To: DJB who wrote (46901)6/25/1999 3:16:00 AM
From: cherrypitter  Respond to of 95453
 
From WSJ Interactive :

June 24, 1999

Dow Jones Newswires

Canada Oil Companies Seen Cautious Over
Spending - Survey

CALGARY -- The recent slump in crude oil prices continues to cast a
shadow over Canada's oil patch and is making oil executives cautious about
resuming higher levels of spending this year, a survey by Arthur Andersen Inc.
indicates.

Of 55 presidents and chief executives of Canadian oil and natural gas
companies who responded in late May to the survey, 69% said their
companies cut their 1999 capital spending budgets in response to low oil
prices. Only 43% said the budgets were subsequently increased in response
to rebounding oil prices.

The executives seemed particularly reluctant to commit their companies to
higher exploration spending. Only 24% said they plan to spend more this year
than in 1998 on oil and natural gas exploration in Canada, against 32% who
said they plan to decrease exploration spending and 32% who expect no
change.

On the other hand, 52% of the oil patch executives said they plan higher
spending this year on oil and natural gas development, which involves less risk
and is more likely to boost near-term production than exploration. That
compares with 45% of respondents said they plan to spend more this year
than in 1998 on acquiring oil and gas reserves.

The percentage of executives planning to decrease spending in these
categories were 22% and 21%, respectively.

Harry English, an Aurthur Andersen partner, attributed the oil executives'
conservative spending intentions to continued uncertainty over the Canadian
oil industry's ability to attract capital.

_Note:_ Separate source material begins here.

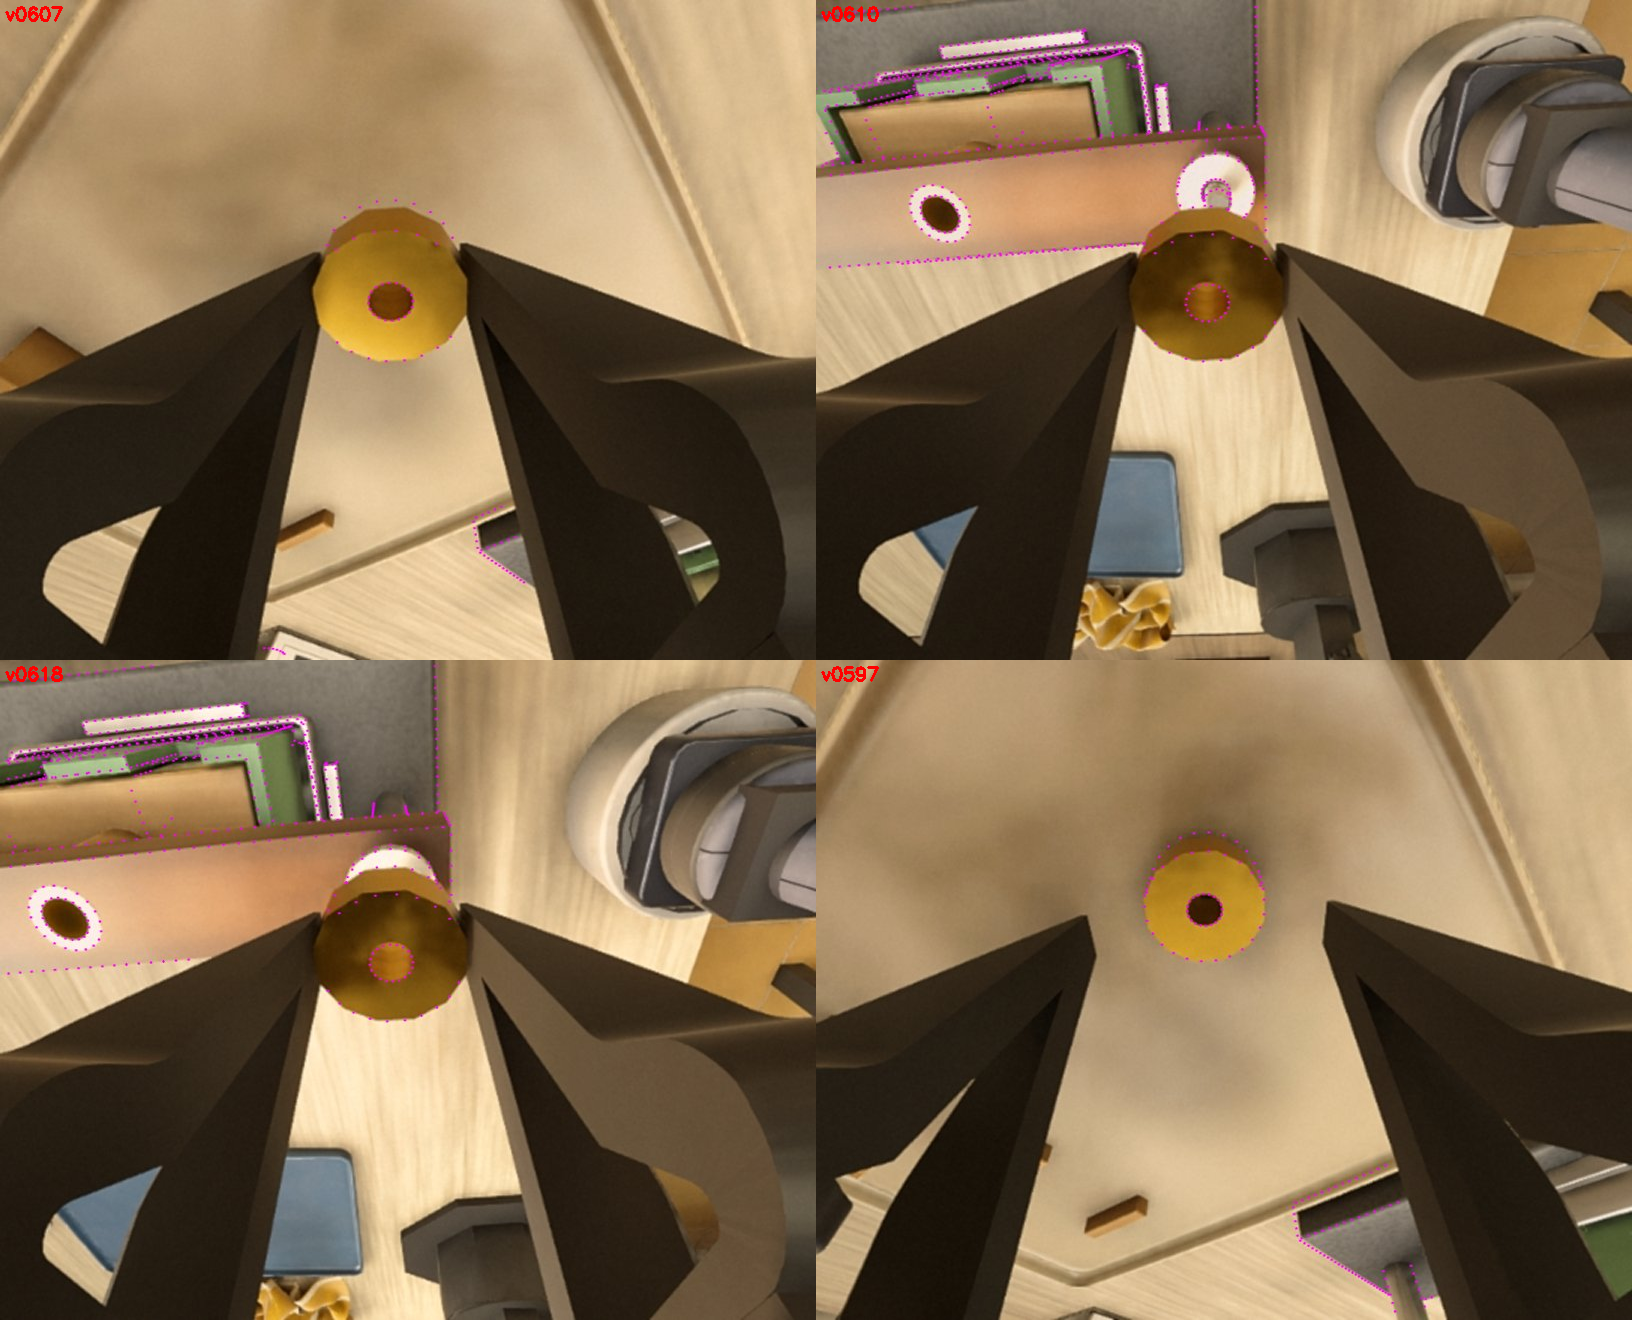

"We haven't seen a lot of equity flowing into the industry. It will take a bit of
time before companies will be willing to spend more. They need the money in
the bank first," he said at a news conference.

Despite their apparent near-term caution, Canadian oil executives are
switching their focus to drilling activity and away from cutting corporate costs,
English said. The survey respondents ranked increased development and
exploration as the top two areas likely to provide opportunities for their
companies, followed by mergers and acquisitions. Of eight areas they were
asked to consider, reducing general and administrative costs came last.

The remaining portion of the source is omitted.